The crop of new theological books for 2011 is huge. The problem is that the cool people seem to read each one while I’ve only caught up to 1987 (Emergent what?—the New Age is the most pressing issue facing the Christian Church!). The cool people also seem to read all the old books I still haven’t gotten around to—Augustine, Calvin, Aquinas, Baxter, Ryle. I feel woefully behind.
And that woe of mine sometimes keeps me from fully enjoying and profiting from what I’m reading. There’s a nagging thought at the back of my mind while I read (nagging a little more loudly than the one that reminds me to check my e-mail) that there is so much more to read if I want to be viewed as "up" on things. I feel hurried as I try to read the book in front of me. No time to process; gotta make another notch in the book belt!

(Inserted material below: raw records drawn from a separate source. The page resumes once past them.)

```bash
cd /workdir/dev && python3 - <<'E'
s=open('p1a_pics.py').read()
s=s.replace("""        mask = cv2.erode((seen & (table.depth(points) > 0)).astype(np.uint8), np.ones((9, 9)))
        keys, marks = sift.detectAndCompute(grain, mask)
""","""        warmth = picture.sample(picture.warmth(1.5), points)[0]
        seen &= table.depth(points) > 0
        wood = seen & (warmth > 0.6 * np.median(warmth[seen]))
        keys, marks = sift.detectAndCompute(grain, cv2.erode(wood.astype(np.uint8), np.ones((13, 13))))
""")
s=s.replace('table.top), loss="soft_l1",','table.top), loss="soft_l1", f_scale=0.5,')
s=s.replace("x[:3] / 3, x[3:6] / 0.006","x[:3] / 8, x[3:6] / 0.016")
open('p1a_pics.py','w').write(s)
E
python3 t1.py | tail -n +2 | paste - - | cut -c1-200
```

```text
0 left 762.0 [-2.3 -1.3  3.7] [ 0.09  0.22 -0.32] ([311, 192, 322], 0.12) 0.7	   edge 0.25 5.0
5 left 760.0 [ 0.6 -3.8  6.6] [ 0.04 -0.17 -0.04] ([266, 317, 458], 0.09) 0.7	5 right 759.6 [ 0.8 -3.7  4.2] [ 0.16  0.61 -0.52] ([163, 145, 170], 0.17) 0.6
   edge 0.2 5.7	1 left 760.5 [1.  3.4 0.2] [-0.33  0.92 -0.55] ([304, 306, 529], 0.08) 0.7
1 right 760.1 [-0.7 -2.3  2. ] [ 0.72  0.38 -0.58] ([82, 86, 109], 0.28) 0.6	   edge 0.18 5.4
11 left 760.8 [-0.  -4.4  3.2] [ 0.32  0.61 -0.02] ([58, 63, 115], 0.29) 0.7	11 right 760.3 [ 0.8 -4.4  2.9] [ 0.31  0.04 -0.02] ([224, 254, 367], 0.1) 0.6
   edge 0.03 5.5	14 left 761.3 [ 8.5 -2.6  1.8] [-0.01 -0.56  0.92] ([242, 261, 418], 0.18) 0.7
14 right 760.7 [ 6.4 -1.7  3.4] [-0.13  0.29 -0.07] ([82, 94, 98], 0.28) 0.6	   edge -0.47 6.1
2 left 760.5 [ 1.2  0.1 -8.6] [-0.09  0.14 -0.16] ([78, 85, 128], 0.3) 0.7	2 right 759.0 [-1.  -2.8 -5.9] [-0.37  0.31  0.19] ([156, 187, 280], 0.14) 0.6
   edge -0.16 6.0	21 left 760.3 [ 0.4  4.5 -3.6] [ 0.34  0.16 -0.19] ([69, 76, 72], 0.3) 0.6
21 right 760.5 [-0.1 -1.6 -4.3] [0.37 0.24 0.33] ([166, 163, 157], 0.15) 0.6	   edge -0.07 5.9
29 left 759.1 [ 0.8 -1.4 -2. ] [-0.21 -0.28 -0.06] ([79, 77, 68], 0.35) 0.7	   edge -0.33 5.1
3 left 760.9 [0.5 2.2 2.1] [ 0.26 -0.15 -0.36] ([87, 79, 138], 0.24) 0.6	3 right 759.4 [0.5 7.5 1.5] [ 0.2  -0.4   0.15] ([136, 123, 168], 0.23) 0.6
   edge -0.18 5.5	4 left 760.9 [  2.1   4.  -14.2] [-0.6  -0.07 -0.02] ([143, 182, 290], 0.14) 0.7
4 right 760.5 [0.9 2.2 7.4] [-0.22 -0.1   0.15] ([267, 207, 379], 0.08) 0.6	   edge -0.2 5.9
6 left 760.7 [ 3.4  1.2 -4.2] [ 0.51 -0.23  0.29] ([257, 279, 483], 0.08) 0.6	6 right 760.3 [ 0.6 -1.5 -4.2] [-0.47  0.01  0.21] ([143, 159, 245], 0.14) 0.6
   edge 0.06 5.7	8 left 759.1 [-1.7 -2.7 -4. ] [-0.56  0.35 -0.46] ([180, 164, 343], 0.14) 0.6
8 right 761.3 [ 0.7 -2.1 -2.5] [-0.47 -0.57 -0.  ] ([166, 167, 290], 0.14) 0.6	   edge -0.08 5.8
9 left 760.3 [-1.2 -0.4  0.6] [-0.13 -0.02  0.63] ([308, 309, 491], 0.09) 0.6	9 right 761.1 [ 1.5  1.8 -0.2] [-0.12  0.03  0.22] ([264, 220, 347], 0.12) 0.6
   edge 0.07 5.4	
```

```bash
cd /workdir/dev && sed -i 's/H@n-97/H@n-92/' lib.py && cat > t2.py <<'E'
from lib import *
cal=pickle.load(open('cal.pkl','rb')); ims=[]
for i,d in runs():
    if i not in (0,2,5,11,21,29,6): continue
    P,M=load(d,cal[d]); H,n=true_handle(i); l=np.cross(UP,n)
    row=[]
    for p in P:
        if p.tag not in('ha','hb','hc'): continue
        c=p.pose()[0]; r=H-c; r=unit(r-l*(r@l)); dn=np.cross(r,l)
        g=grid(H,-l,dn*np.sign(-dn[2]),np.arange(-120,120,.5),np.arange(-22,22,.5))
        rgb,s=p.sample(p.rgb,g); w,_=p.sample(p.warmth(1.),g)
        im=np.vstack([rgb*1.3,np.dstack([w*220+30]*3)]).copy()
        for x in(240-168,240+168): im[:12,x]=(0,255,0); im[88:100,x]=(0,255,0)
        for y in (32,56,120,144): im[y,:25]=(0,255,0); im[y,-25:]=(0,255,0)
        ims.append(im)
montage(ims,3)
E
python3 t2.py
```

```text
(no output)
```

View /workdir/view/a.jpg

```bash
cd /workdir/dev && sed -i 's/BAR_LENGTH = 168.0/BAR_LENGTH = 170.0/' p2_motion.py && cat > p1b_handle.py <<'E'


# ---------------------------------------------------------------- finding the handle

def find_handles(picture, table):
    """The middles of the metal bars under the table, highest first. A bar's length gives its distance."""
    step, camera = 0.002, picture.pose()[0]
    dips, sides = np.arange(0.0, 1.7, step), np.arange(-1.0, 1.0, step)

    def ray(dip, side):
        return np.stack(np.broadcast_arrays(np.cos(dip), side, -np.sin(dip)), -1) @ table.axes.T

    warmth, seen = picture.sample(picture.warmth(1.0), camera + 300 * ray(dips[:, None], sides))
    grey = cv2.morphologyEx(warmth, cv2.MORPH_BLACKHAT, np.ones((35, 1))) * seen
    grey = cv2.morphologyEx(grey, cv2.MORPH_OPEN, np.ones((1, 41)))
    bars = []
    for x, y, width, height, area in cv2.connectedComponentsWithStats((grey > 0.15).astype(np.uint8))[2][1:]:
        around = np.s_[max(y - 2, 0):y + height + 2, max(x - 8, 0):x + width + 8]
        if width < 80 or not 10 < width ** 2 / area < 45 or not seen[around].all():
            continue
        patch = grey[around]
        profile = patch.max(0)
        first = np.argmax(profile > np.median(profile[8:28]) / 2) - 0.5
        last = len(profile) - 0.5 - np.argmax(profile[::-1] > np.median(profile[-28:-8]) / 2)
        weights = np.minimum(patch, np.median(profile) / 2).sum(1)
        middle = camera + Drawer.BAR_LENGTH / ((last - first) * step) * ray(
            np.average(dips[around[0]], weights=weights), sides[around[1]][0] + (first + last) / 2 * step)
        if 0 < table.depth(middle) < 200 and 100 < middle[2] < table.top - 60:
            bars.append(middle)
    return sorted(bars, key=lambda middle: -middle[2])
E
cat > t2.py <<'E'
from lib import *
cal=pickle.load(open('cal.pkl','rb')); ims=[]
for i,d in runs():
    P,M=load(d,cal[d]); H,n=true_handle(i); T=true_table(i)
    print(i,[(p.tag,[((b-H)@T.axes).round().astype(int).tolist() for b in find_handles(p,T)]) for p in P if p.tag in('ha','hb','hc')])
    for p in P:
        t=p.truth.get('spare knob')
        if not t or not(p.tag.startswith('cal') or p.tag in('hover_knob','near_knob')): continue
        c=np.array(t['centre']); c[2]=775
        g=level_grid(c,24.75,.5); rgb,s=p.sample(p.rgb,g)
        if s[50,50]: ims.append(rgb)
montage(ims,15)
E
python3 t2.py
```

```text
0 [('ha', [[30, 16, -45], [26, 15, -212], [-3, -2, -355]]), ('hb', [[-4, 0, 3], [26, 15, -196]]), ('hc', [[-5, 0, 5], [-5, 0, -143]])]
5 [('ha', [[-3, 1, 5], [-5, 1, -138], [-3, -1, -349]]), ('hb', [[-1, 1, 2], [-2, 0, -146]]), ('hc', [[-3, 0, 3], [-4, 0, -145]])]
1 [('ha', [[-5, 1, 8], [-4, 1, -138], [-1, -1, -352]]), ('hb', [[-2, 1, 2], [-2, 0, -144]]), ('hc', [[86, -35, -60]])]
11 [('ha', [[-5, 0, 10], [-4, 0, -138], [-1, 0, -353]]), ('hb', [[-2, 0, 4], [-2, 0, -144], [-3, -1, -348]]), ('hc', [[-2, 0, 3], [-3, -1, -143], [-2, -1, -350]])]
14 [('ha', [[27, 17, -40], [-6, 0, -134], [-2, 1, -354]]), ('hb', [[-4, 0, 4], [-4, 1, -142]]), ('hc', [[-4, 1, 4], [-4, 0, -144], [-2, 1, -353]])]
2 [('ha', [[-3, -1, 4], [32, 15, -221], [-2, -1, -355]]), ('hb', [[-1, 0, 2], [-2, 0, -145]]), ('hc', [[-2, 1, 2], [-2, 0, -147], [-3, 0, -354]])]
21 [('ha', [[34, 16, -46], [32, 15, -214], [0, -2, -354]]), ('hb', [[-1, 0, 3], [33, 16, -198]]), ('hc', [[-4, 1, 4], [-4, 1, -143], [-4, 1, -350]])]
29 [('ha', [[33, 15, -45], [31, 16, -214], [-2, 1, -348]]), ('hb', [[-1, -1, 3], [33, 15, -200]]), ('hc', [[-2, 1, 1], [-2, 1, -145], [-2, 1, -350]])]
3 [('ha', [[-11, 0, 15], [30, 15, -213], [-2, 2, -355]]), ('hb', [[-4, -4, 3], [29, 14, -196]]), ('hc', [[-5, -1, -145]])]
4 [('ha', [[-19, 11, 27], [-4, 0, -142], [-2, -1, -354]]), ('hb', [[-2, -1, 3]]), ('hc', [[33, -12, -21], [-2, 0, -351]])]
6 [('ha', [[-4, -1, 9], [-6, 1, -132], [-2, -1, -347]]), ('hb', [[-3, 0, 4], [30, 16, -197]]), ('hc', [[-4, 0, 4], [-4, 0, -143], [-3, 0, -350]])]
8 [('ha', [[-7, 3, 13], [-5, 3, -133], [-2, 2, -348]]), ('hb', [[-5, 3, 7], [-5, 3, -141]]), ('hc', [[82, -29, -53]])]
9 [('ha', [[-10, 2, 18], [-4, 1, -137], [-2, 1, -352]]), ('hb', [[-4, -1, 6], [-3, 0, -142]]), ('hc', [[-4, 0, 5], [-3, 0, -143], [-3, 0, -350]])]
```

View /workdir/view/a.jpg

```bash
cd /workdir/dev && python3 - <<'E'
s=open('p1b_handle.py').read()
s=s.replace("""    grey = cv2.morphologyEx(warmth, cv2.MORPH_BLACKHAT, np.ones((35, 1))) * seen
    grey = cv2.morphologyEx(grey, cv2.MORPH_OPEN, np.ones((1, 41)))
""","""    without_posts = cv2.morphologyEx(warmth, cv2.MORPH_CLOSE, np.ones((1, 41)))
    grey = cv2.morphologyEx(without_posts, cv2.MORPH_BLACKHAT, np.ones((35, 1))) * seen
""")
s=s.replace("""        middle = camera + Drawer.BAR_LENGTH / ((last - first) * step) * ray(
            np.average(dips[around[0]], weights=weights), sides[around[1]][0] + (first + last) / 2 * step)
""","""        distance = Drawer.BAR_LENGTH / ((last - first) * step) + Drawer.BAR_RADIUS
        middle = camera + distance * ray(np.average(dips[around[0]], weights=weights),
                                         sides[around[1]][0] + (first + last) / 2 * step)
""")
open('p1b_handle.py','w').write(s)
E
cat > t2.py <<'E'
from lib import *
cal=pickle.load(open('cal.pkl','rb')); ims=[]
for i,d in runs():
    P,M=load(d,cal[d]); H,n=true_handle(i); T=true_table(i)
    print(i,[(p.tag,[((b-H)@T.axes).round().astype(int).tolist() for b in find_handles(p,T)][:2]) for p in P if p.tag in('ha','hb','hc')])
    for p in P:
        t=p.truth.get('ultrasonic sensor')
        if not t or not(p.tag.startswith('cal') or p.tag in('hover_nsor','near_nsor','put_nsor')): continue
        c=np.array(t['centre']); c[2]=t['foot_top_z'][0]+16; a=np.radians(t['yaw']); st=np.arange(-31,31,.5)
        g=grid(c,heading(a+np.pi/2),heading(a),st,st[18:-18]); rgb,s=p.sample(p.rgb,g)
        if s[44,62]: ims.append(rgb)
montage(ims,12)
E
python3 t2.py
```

But I have come to think recently that I simply must trust God’s organization of my schedule. Who can say why I pick up certain books and not others? I do have a general plan, but even that plan isn’t and can’t be very specific. Who knows when I’ll have time to read a given book? I might plan for it to be this year, but I have to admit, only “if the Lord wills will I read this or that” (Jas 4:15). Ultimately, God ordains when I’ll read certain books. He knows what influences I need and when. I have a responsibility to be diligent, to redeem the time, but I don’t have to read it all. A husband, father, and preacher like me can’t, won’t, and shouldn’t.
God orders my steps. He even gave me the reading speed and mental capacity I have. He didn’t give me someone else’s. Like one of the cool people’s, you know.
Thanks, Mark. Great post.
I’m confused. I thought you consider yourself to be one of the cool people! https://byfaithweunderstand.com/2011/04/18/i-instapaper/
The cool people allowed me to think for one blog post that I was one of them. Soon, however, I discovered it was all a game that the cool people play!
I’ve finally learned the secret to faking my way into the good graces of the cool crowd – I just read the preface and first few chapters of books, then put a bookmark in it and place it in my to-be-continued pile (which constitutes probably 50 percent of my library), but meanwhile I have enough savvy on the subject to bluff my way through a cool conversation. Couple that with the fact that many not-so-cool authors state their major premises in the first few chapters anyway and then spend the remaining 8 chapters fleshing it out (both the book and the subject), often with intellectually unnecessary repetition. In my observation, the powerful art of brevity is often sacrificed for the idea that “If I keep saying it in different ways, more people will get it.”
You got it, Austin. Every once in a while I can do that with a book… Discerning when you can skip fluff after getting the real contribution of a book is difficult but a worthwhile skill.